CHARLIE MCMAHON ’18
In today’s anxious and disconcerting political climate, music can help vent frustrations. Few albums encapsulate 2004 more than Green Day’s “American Idiot.” Much like 2016, 2004 was an election year and a pretty messy one at that. America’s adolescent population was growing discontented with the Bush administration and desperately sought change. Songs like “Wake Me Up When September Ends” and “Jesus of Suburbia” perfectly summed up this sentiment, and resonated well with younger buyers. “American Idiot” brought the idea of a concept album and rock opera to a younger generation, and left them wanting more.
It only seemed fitting for Green Day to make their comeback in the chaos of 2016. But the truth is that “Revolution Radio” isn’t “American Idiot.” Lightning doesn’t strike twice in the same place, and sadly, this year’s effort wasn’t Green Day’s best. It seems like the band relied heavily on in-studio production methods, leaving behind their raw instrumental chemistry, typified in early albums “Kerplunk!” and “Dookie.” Lead vocalist and principle songwriter, Billy Joe Armstrong, may still be acting and singing like a dissatisfied adolescent, but the band has changed. Popular music today relies heavily on auto-tuner and synthesized instrumentation, and unfortunately, “Revolution Radio” reflects this trend.

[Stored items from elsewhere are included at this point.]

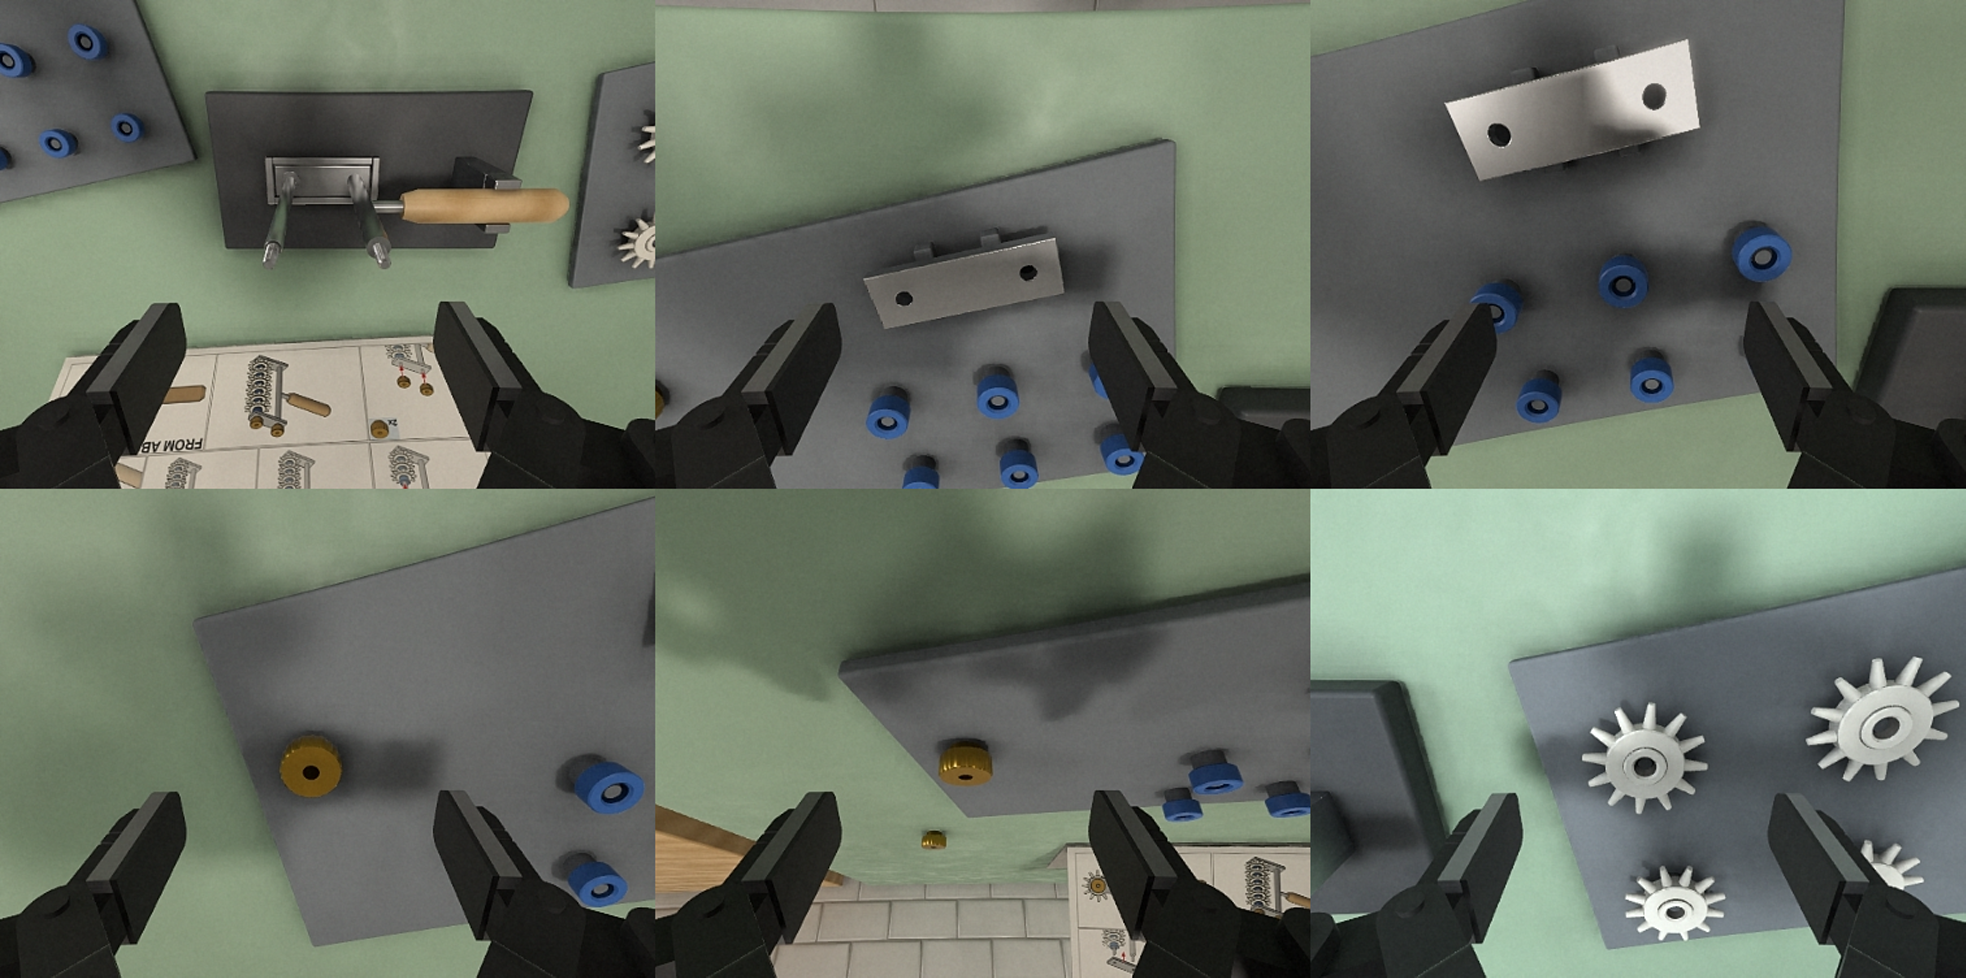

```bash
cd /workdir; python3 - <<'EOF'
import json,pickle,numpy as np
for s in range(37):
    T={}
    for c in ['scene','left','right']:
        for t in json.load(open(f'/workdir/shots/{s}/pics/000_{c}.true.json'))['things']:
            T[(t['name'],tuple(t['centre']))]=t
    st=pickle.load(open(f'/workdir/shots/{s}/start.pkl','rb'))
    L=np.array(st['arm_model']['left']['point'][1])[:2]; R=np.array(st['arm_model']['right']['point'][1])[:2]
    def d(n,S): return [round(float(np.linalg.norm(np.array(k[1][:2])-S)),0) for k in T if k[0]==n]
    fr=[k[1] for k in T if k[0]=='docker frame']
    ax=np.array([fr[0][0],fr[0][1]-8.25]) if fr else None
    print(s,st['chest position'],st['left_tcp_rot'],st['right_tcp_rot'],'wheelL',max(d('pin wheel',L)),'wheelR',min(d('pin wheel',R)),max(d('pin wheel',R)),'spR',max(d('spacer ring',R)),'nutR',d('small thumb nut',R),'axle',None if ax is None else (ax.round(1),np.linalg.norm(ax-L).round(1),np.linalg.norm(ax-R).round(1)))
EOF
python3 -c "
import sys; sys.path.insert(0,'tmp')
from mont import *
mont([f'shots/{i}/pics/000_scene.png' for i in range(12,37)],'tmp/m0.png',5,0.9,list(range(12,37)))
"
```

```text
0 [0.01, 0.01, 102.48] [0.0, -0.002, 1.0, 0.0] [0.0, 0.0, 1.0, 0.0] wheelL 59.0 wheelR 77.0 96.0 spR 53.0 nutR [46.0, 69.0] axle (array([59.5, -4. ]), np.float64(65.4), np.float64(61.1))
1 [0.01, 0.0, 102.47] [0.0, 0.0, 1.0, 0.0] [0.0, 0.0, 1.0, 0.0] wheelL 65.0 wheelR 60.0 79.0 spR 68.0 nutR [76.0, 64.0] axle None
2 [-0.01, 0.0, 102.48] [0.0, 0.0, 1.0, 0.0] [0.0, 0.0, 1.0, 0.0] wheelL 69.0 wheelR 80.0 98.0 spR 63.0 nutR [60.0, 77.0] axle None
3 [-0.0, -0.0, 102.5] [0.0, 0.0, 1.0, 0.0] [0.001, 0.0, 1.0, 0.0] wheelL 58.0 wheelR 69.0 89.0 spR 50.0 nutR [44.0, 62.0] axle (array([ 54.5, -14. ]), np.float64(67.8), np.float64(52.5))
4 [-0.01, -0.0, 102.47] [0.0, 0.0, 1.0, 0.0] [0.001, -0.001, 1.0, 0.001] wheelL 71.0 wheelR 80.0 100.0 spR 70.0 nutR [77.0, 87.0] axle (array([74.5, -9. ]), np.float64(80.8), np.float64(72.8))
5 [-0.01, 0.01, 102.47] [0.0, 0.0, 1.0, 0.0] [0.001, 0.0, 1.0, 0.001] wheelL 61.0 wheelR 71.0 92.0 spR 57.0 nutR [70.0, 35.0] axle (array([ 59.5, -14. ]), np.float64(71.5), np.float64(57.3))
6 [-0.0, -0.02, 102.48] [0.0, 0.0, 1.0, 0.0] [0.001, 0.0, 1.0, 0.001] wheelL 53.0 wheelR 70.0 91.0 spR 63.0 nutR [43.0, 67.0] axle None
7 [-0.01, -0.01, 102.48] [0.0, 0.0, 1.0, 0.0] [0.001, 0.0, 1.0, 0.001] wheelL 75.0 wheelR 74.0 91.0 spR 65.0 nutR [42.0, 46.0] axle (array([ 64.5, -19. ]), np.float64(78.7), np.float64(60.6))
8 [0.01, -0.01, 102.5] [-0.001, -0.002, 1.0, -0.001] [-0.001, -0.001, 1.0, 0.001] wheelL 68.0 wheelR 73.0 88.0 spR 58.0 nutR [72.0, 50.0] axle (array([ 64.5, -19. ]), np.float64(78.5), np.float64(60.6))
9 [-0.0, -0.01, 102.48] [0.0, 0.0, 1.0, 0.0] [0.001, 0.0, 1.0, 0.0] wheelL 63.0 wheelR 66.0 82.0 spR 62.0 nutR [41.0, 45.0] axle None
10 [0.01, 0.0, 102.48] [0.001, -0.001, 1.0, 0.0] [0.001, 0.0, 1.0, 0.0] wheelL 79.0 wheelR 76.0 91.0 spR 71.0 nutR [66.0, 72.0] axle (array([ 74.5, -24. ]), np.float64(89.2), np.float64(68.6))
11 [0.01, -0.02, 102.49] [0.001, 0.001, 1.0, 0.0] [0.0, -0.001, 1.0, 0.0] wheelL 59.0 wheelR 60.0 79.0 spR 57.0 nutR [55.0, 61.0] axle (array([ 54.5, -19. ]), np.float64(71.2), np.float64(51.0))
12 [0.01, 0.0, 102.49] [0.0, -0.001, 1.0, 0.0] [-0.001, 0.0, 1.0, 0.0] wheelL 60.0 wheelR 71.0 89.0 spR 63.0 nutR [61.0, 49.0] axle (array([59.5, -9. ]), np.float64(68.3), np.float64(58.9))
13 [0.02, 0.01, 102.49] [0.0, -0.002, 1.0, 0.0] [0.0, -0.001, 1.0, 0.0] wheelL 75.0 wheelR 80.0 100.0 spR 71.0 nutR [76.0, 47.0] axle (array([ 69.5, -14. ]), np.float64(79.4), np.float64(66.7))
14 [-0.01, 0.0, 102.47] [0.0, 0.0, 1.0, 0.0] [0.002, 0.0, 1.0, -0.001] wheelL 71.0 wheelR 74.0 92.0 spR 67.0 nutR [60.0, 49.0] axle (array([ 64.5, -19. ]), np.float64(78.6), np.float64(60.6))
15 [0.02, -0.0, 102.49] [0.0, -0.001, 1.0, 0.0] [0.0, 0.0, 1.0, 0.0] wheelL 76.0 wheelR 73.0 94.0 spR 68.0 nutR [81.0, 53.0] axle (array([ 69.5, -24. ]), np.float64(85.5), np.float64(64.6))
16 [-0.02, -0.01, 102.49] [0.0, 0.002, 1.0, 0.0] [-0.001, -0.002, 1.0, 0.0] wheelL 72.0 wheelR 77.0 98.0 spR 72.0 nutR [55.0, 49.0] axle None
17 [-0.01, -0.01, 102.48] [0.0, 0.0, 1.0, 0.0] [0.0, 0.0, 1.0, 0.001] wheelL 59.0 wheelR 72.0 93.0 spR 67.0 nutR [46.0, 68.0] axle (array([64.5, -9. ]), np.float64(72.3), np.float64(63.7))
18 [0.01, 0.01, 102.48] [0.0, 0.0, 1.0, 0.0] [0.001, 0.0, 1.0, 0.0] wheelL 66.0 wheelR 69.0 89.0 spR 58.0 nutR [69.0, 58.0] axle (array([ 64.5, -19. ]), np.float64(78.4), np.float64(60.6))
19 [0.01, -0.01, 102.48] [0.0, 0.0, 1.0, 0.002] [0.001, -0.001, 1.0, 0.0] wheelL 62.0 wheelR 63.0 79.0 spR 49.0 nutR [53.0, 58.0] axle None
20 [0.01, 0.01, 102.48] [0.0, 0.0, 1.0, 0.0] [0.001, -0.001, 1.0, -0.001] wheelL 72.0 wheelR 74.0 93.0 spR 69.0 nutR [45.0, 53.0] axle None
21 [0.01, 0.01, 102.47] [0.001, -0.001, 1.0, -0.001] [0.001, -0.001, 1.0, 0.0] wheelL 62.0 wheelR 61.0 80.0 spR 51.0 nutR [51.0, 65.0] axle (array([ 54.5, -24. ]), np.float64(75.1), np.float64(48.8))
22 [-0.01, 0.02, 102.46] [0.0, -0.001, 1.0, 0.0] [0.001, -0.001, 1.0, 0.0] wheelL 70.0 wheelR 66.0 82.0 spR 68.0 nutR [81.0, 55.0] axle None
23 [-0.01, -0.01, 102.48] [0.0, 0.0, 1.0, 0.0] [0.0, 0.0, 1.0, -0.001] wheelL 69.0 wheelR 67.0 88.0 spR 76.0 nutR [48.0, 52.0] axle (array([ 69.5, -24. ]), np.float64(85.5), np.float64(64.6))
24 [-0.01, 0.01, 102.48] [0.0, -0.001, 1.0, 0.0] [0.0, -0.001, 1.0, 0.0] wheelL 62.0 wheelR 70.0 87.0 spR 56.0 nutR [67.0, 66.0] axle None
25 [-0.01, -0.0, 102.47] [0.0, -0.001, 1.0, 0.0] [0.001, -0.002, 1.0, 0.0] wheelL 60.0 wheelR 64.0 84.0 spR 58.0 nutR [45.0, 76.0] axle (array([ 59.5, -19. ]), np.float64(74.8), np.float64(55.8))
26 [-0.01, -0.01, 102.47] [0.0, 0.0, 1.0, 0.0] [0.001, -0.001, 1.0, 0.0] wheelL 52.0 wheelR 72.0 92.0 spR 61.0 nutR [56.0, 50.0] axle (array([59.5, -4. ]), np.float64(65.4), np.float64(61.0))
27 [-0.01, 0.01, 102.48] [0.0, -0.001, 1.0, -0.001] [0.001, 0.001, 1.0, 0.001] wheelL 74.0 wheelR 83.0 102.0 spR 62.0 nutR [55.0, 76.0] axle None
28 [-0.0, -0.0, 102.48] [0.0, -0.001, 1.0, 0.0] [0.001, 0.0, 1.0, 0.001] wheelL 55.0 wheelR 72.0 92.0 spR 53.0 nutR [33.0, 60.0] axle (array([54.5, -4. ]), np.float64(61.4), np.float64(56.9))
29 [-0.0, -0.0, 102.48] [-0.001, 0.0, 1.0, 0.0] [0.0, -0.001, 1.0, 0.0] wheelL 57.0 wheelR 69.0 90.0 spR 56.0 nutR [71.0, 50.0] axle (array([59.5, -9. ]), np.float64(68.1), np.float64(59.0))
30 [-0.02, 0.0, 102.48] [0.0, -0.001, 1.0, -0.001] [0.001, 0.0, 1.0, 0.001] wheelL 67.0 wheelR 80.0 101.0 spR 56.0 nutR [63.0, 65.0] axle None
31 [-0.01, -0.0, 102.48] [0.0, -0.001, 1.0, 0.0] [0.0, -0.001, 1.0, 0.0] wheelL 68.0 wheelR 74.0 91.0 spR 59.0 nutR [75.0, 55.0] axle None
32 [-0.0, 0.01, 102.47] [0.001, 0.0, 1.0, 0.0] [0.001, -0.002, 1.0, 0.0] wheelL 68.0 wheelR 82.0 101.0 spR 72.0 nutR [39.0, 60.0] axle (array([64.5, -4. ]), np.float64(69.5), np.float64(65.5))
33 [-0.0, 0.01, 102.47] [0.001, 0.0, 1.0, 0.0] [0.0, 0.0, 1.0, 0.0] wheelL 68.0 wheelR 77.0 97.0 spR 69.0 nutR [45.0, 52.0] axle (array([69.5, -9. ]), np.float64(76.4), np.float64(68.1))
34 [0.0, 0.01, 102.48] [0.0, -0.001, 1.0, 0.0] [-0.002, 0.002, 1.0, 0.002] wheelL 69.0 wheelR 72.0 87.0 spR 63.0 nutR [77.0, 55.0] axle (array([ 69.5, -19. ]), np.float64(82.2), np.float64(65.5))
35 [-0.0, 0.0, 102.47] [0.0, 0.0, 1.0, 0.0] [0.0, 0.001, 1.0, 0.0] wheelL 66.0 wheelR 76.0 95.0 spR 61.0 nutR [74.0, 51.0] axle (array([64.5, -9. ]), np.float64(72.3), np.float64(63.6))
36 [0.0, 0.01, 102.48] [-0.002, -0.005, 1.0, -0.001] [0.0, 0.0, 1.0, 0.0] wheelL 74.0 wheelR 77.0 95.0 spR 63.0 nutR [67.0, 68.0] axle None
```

Earlier this summer, pop-punk group Blink-182 released “California.” Both Blink-182 and Green Day catered to the same teenage markets in the early 2000’s but went in totally different directions with their current work. Where Blink’s piece was playful and fun, Green Day’s was serious and melancholy, and there’s absolutely nothing wrong with that. However, to make a good Green Day song, there has to be substance behind the morose lyrics, and to me, the songs of “Revolution Radio” largely missed the mark.
“Still Breathing” harkens back to the glory days of Green Day, with cutting guitar riffs and Armstrong’s droning voice, but it lacks the real substance that “American Idiot” had. When comparing the two albums, it seems like Green Day created “American Idiot” because they had something to say. There was a reason for their dissatisfaction. “Revolution Radio” seems like a corporate attempt to capitalize on nostalgia for early 2000s pop-punk.
In a year marked by absurd politics, at home and abroad, it would have been nice to have a Green Day album that brings you back to your adolescence, but sadly, this is not it. There was very little growth on this album, and although the tracks are catchy, they leave you wanting more and feeling dissatisfied.
Clearly, the band can still play, and quite well at that. They have not degraded as musicians. If artists intend to capitalize on a sentimental sound, it either needs to be playful, and fun, or substantial. Blink-182’s “California” didn’t show much growth from the band, but it didn’t take itself nearly as seriously as “Revolution Radio” does. Blink satirized their 2000s pop-punk sound, while Green Day tried to reassert its dominance, when, in reality, it doesn’t have anymore.
“Revolution Radio” isn’t Green Day’s best effort. It contains some strong tracks, but in the end, lacks a message. If you’re going to listen to an album for the sake of bringing yourself back to the early 2000’s, play Blink’s “California.” If I had to rank “Revolution Radio,” I’d give it a 6/10, because it definitely isn’t bad. It just isn’t great.